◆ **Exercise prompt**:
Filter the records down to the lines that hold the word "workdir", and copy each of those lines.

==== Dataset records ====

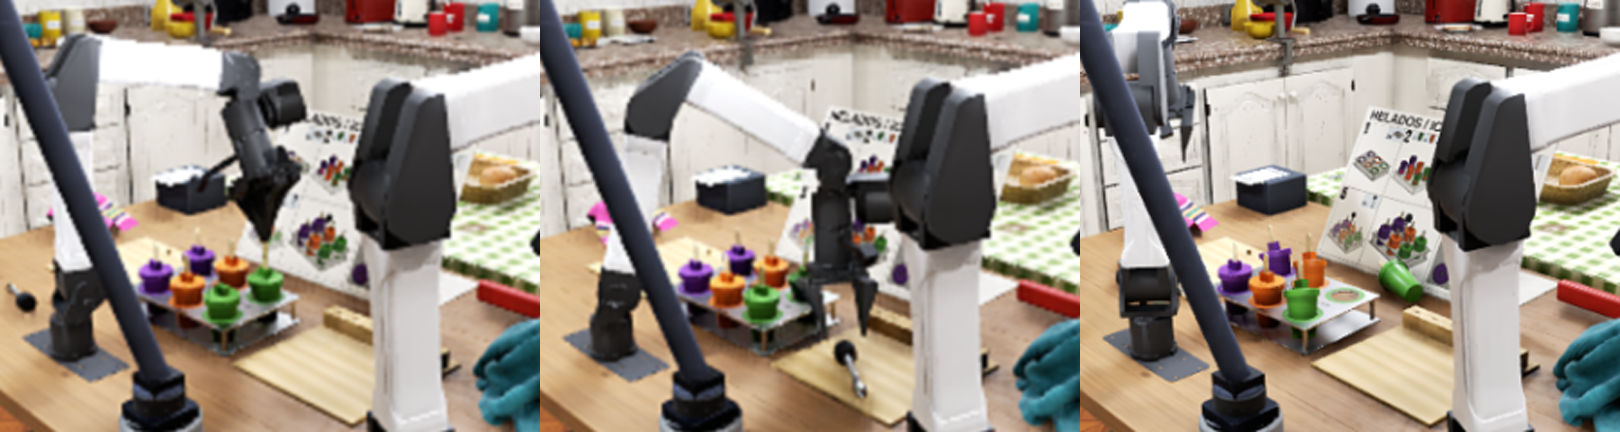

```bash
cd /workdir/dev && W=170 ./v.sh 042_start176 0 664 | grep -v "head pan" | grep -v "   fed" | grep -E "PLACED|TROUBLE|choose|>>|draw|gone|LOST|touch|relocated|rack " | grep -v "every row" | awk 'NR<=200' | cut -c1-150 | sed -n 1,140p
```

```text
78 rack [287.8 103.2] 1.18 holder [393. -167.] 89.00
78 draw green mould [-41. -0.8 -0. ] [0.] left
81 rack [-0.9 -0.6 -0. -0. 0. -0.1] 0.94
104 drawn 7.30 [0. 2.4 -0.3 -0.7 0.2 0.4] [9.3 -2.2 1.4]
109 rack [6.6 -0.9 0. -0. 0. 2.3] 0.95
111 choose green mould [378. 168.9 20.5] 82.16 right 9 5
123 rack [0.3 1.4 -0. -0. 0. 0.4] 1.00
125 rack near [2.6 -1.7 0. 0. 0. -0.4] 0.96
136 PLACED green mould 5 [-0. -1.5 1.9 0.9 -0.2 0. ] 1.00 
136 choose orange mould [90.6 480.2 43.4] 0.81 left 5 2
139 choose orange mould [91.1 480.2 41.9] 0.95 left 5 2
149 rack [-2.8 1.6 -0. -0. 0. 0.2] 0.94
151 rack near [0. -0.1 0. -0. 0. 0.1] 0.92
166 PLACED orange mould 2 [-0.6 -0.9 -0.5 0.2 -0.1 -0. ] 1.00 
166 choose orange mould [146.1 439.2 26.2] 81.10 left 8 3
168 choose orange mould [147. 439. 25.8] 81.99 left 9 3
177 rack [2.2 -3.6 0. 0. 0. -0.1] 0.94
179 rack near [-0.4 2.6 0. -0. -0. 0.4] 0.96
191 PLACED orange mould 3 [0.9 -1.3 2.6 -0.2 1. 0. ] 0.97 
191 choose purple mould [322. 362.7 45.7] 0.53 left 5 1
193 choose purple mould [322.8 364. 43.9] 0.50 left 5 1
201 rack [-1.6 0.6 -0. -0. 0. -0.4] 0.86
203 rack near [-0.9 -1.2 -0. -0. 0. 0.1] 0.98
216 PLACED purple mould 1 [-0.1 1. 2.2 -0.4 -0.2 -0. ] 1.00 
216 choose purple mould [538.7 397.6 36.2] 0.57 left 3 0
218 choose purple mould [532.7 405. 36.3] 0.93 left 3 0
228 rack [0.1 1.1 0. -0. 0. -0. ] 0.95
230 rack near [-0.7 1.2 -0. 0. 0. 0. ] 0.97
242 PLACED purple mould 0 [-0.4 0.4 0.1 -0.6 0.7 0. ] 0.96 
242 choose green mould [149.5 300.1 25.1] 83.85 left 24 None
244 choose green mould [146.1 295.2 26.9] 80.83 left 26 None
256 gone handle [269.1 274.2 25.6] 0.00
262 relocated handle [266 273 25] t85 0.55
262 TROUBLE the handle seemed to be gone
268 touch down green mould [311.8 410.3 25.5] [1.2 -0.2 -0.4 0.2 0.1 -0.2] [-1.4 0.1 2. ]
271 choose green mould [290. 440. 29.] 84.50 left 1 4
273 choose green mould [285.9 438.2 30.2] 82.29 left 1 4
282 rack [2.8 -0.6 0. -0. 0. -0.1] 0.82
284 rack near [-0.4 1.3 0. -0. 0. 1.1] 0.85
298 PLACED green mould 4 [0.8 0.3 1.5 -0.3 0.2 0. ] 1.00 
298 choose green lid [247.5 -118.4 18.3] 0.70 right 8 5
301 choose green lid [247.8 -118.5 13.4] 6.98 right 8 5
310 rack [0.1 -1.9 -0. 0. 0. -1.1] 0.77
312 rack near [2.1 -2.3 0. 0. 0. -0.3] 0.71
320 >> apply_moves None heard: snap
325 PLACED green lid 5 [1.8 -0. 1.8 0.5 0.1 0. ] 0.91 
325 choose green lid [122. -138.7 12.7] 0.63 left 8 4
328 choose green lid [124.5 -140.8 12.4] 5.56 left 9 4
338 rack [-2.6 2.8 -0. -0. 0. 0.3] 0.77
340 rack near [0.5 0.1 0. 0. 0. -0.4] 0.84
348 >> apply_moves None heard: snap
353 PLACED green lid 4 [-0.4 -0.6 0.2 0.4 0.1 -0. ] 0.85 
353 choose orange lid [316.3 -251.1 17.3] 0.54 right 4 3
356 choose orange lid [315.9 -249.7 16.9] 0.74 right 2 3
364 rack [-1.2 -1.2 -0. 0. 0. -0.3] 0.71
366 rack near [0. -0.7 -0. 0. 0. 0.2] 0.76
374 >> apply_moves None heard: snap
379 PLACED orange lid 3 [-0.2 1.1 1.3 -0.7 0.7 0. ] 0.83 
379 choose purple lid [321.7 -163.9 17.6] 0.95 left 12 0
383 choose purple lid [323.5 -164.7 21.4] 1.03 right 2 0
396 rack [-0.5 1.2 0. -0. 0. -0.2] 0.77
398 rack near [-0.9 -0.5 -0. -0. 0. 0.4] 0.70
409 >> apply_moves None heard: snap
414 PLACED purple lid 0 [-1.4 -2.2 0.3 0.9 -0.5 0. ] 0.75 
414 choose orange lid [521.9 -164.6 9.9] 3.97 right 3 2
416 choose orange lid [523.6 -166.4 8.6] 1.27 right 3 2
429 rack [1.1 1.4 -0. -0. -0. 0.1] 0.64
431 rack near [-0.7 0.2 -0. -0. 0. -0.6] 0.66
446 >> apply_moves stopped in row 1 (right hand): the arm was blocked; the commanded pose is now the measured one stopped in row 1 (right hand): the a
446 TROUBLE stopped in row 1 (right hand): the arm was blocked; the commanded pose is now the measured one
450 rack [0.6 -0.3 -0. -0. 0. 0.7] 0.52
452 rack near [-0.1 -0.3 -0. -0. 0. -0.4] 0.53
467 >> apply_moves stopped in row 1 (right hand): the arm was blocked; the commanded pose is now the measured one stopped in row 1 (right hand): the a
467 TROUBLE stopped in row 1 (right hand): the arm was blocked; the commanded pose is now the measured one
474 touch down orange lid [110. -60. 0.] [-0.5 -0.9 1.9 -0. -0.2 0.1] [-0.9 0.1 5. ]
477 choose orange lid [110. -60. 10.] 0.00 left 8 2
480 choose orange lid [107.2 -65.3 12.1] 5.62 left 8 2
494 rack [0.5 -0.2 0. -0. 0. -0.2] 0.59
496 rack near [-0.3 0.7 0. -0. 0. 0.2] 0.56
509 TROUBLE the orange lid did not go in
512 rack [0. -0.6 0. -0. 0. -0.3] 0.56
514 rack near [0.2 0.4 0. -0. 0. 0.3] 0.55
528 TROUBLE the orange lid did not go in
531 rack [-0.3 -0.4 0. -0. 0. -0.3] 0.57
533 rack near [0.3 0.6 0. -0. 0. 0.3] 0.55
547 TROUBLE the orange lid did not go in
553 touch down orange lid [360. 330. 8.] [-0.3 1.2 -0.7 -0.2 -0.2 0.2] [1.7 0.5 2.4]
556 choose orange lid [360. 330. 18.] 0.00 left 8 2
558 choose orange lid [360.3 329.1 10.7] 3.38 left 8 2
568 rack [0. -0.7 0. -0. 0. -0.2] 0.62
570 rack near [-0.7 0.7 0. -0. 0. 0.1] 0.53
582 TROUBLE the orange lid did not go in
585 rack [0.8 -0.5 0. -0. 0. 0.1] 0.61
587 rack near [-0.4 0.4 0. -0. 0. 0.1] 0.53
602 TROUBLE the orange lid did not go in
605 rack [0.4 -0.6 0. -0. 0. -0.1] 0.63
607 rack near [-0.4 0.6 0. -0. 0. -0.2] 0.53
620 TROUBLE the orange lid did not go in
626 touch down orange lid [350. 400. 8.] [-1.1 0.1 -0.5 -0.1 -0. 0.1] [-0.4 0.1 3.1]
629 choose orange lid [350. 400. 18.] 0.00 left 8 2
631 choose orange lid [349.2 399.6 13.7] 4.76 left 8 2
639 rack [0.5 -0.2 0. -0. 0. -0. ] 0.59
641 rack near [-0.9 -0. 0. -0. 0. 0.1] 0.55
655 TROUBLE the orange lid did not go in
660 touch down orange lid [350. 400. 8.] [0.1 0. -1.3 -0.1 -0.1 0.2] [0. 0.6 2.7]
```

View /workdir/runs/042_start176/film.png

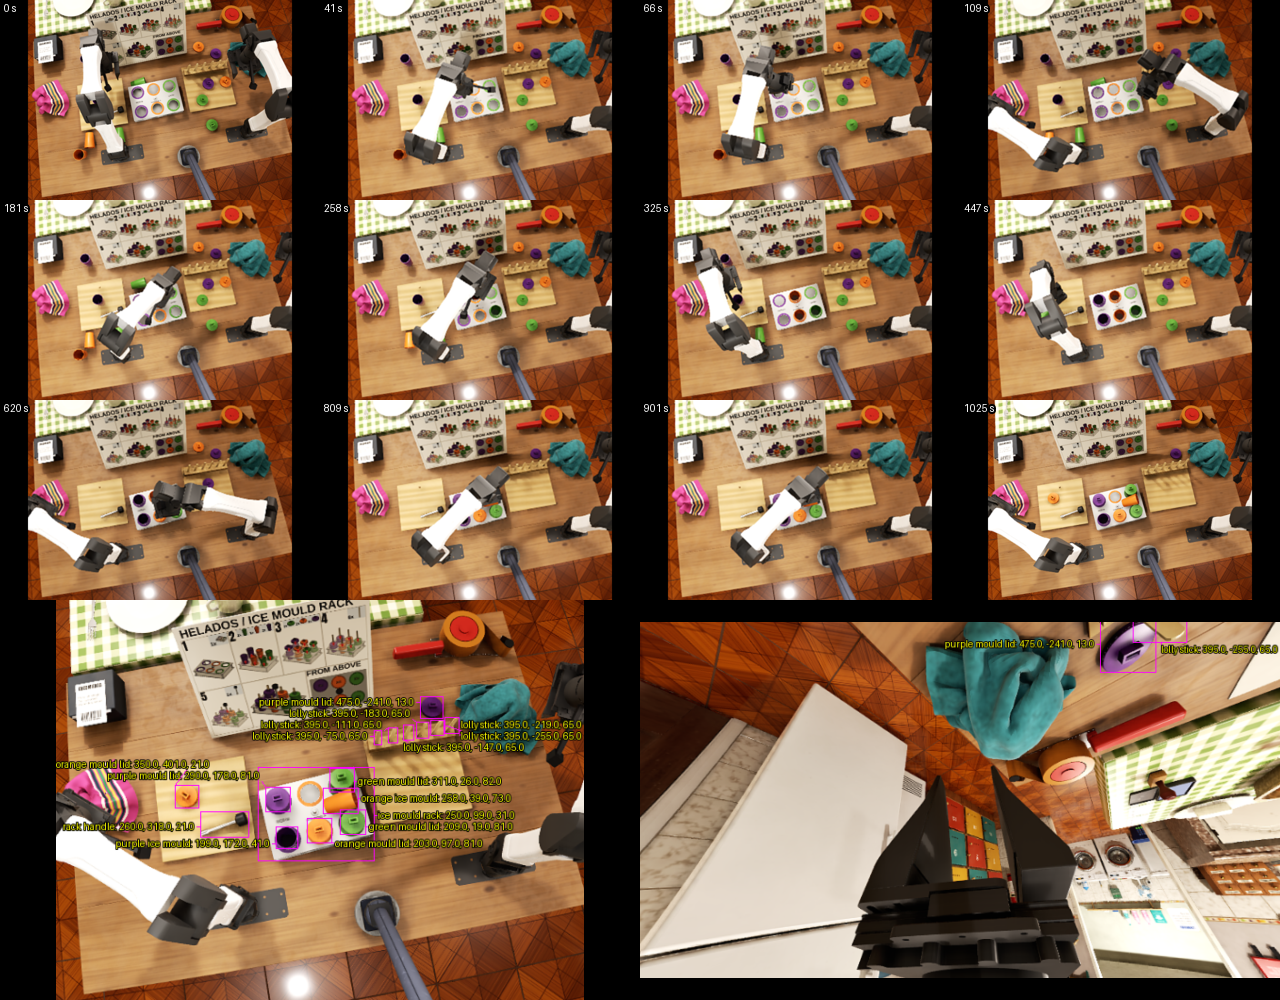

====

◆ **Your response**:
cd /workdir/dev && W=170 ./v.sh 042_start176 0 664 | grep -v "head pan" | grep -v "   fed" | grep -E "PLACED|TROUBLE|choose|>>|draw|gone|LOST|touch|relocated|rack " | grep -v "every row" | awk 'NR<=200' | cut -c1-150 | sed -n 1,140p
View /workdir/runs/042_start176/film.png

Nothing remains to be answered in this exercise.